Address | 411 N. 7th Street St. Louis, Missouri 63101 United States |
---|---|
Capacity | 3,000 |
Current use | Razed |
Construction | |
Opened | 1926 |
Closed | 1997 |
Architect | Rapp & Rapp |
Ambassador Theater Building | |
Location | 411 N. 7th St., St. Louis, Missouri |
Coordinates | 38°37′45″N 90°11′29″W / 38.62917°N 90.19139°W |
Area | less than one acre |
Built | 1925 |
Architect | Rapp and Rapp |
Architectural style | Late 19th And 20th Century Revivals |
Demolished | 1997 |
NRHP reference No. | 83001039[1] |
Added to NRHP | March 29, 1983 |
The Ambassador Theatre was a lavish movie palace-type theater in St. Louis, Missouri, designed by the architectural firm of Rapp and Rapp. A landmark of rococo 1920s theater design, it opened in 1926 and was demolished in 1997.[2]
Origins
As early as January 1925, the St. Louis Post-Dispatch mentioned plans for a 22-story office building containing a Skouras Brothers theater. The entire structure was to cost $2.5 million. What was eventually constructed was a 17-story building, with a 3,000-seat theater—designed by Rapp & Rapp—occupying the first six stories. The theater cost $5 million and the organ alone cost $115,000. The grand opening was held on August 26, 1926, and the Ambassador welcomed 2.6 million patrons in its first year.

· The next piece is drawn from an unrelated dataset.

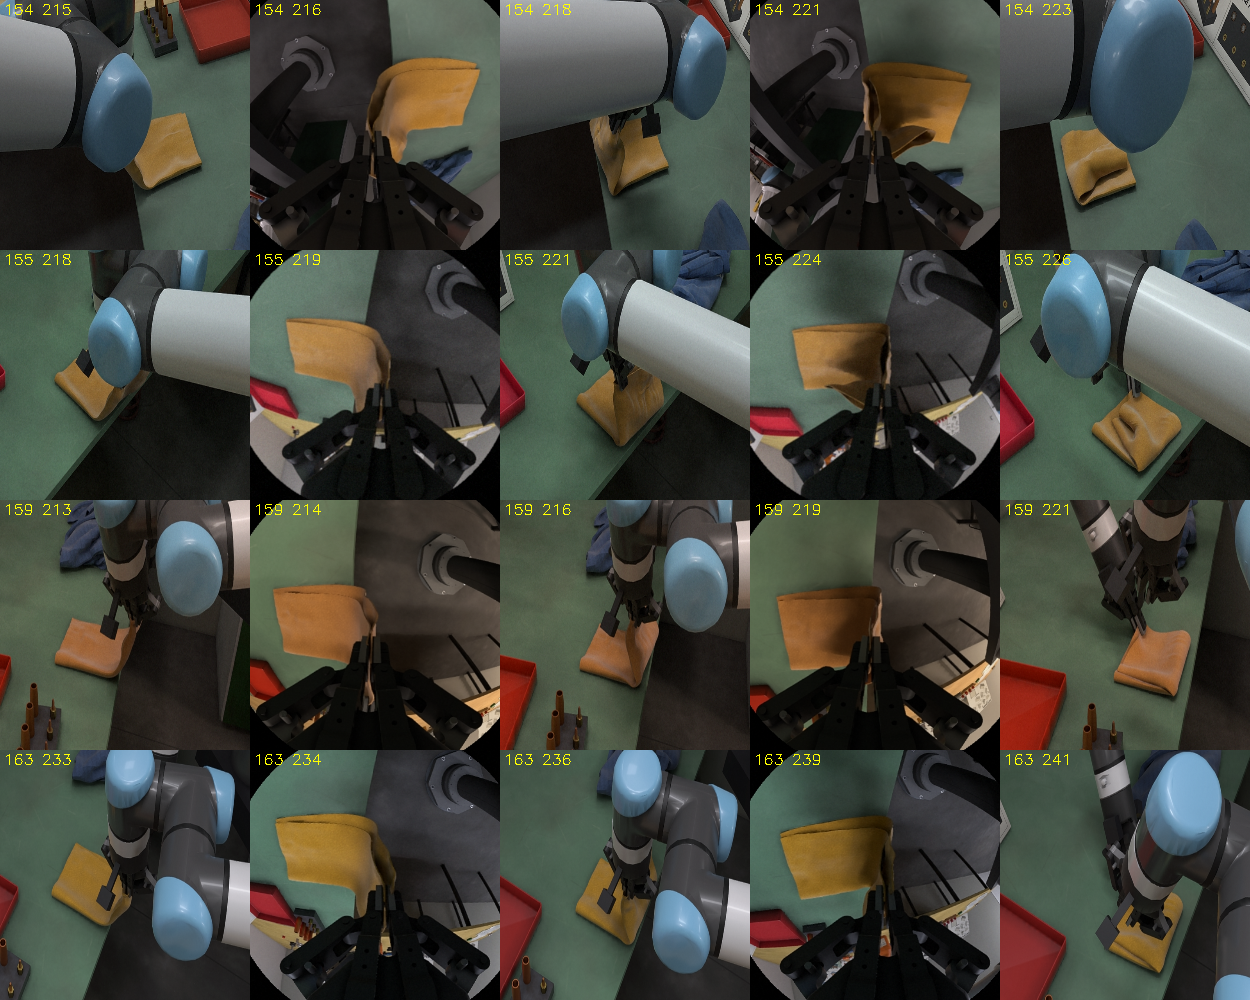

The Skouras Brothers Co, Spyros Skouras, George Skouras and Charles Skouras, whose dream of building a world-class movie palace in downtown St. Louis was grandly realized in 1926 when the $5.5 million Ambassador Theatre Building opened on prime real estate at the northwest corner of Locust and Seventh streets. The 17-story structure which housed the luxurious cinema also added an impressive tall office block to the city's skyline. Less than two decades earlier the three Skouras brothers arrived in St. Louis from their native Greece to become the results of rags to riches Hollywood success stories.[3]
Design
The Skourases chose Rapp & Rapp, Chicago's famed theater architects, to design the 3,000-seat Ambassador. The firm's local debut, the St. Louis Theater (now Powell Symphony Hall), was completed in 1925 on Grand Boulevard. In addition to Windy City achievements such as the Chicago, Southtown, and Uptown theaters, the brothers C. W. and George Rapp drew up plans in the 1920s for notable theater-skyscraper hybrids that included New York City's 29-story Paramount (1926); Cleveland's 21-story Palace (1922); and the 22-story Oriental in Chicago whose top stories housed the Masonic Lodge halls.
In the Ambassador, Rapp & Rapp expanded the firm's typical Louis XIV Sun King style, a rendition of French Renaissance/Baroque motifs for which they were best-known. The architects crowned the Ambassador with a distinctive cornice frieze of terra cotta griffins—a motif also displayed in two prominent New York skyscrapers of the period. Gazing across the rooftops, the griffins were well-placed as traditional guardians of treasure in antiquity. The planar quality of the cornice and flattened treatment of the griffins suggest the influence of modernist trends. The cornice marked a departure from older style. more elaborated cornices of high relief, often punctuated by lion heads.
To announce the theatre portion of the tall Ambassador Building, Rapp and Rapp designed a monumental arcade of giant windows along Locust Street, wrapping the corner of Seventh. Thirty feet high, these windows were richly embellished with finely detailed terra cotta in Renaissance style. Highly modeled theater masks of comedy and tragedy were featured on cartouche pier and spandrel panels. The three floors of theater offices fronting Seventh Street were appropriately distinguished by terra cotta spandrel panels featuring regal pairs of sphinxes, Egyptian symbols of power.
Demise
The theater closed in 1997 and was demolished. Some important architectural elements were preserved by the National Building Arts Center.
References
- ↑ "National Register Information System". National Register of Historic Places. National Park Service. July 9, 2010.
- ↑ Jerry's Brokendown Palaces - Ambassador Theater, 411 N. 7th and Locust St., St. Louis, MO
- ↑ Ilias Chrissochoidis (ed.), Spyros P. Skouras, Memoirs (1893-1953) (Stanford, 2013), 80.